40. The boundaries between the State’s positive and negative obligations under Article 1 of Protocol No. 1 do not lend themselves to precise definition. The applicable principles are nonetheless similar. Whether the case is analysed in terms of a positive duty of the State or in terms of interference by a public authority which needs to be justified, the criteria to be applied do not differ in substance. Both an interference with the peaceful enjoyment of possessions and an abstention from action must strike a fair balance between the demands of the general interest of the community and the requirements of the protection of the individual’s fundamental rights (see, among other authorities, Sporrong and Lönnroth v. Sweden , 23 September 1982, § 69, Series A no. 52, and Kotov , cited above, § 110).

41. The Court has also held that, in certain circumstances, Article 1 of Protocol No. 1 may impose “certain measures necessary to protect the right of property ... even in cases involving litigation between individuals or companies” (see Sovtransavto Holding , cited above, § 96). This principle has been applied extensively in the context of enforcement proceedings against private debtors (see Fuklev v. Ukraine , no. 71186/01, §§ 89-91, 7 June 2005, and Kesyan v. Russia , no. 36496/02, §§ 79-80, 19 October 2006; see also Kin-Stib and Majkić v. Serbia , no. 12312/05, § 84, 20 April 2010; Marčić and Others v. Serbia , no. 17556/05, § 56, 30 October 2007; and, mutatis mutandis , Matheus v. France , no. 62740/00, §§ 68 et seq., 31 March 2005).

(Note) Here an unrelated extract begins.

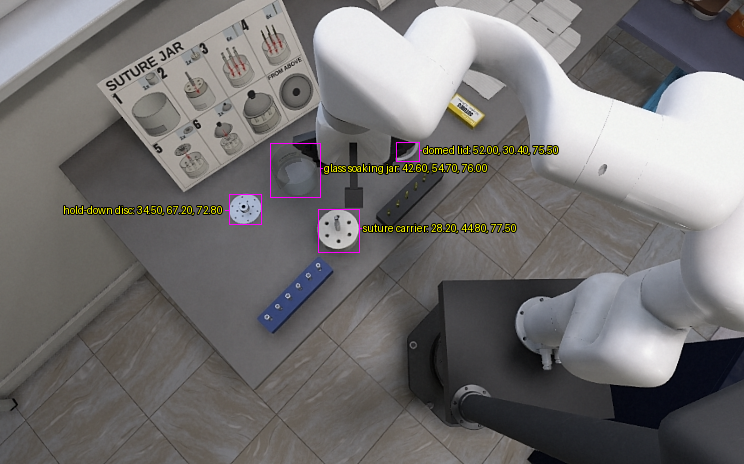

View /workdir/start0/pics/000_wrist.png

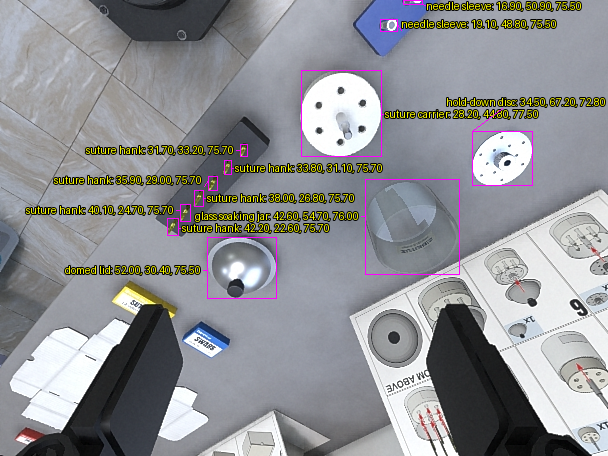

42. In assessing compliance with Article 1 of Protocol No. 1, the Court must make an overall examination of the various interests in issue, bearing in mind that the Convention is intended to safeguard rights that are “practical and effective”. It must look behind appearances and investigate the realities of the situation complained of. That assessment may involve not only the relevant compensation terms – if the situation is akin to the taking of property – but also the conduct of the parties, including the means employed by the State and their implementation. In that context, it should be stressed that uncertainty – be it legislative, administrative or arising from practices applied by the authorities – is a factor to be taken into account in assessing the State’s conduct. Indeed, where an issue in the general interest is at stake, it is incumbent on the public authorities to act in good time, in an appropriate and consistent manner (see Tunnel Report Limited v. France , no. 27940/07, § 39, 18 November 2010).

43. The Court further reiterates its case-law to the effect that the fact that an applicant’s claims are subject to a limitation period does not by itself raise any issue with regard to the Convention. Limitation periods are a common feature of the domestic legal systems of the Contracting States, designed to ensure legal certainty and finality and prevent the injustice which might arise if courts were required to decide upon events which took place in the distant past (see J.A. Pye (Oxford) Ltd and J.A. Pye (Oxford) Land Ltd v. the United Kingdom [GC], no. 44302/02, § 68, ECHR 2007-III, and Stubbings and Others v. the United Kingdom , 22 October 1996, § 51, Reports of Judgments and Decisions 1996-IV).

44. Lastly, the Court stresses that the notion of “public interest” in the second sentence of the first paragraph of Article 1 of Protocol No. 1 is necessarily extensive. The national authorities are in principle better placed than the international judge to appreciate what is in “the public interest”. The Court, finding it natural that the margin of appreciation available to the legislature in implementing social and economic policies should be a wide one, will respect the legislature’s judgment as to what is in the public interest unless that judgment is manifestly without foundation. The possible existence of alternative solutions does not in itself render the contested legislation unjustified. Provided that the legislature remains within the bounds of its margin of appreciation, it is not for the Court to say whether the legislation represented the best solution for dealing with the problem or whether the legislature’s discretion should have been exercised in another way (see J.A. Pye (Oxford) Ltd v. the United Kingdom , no. 44302/02, §§ 43 ‑ 45, 15 November 2005).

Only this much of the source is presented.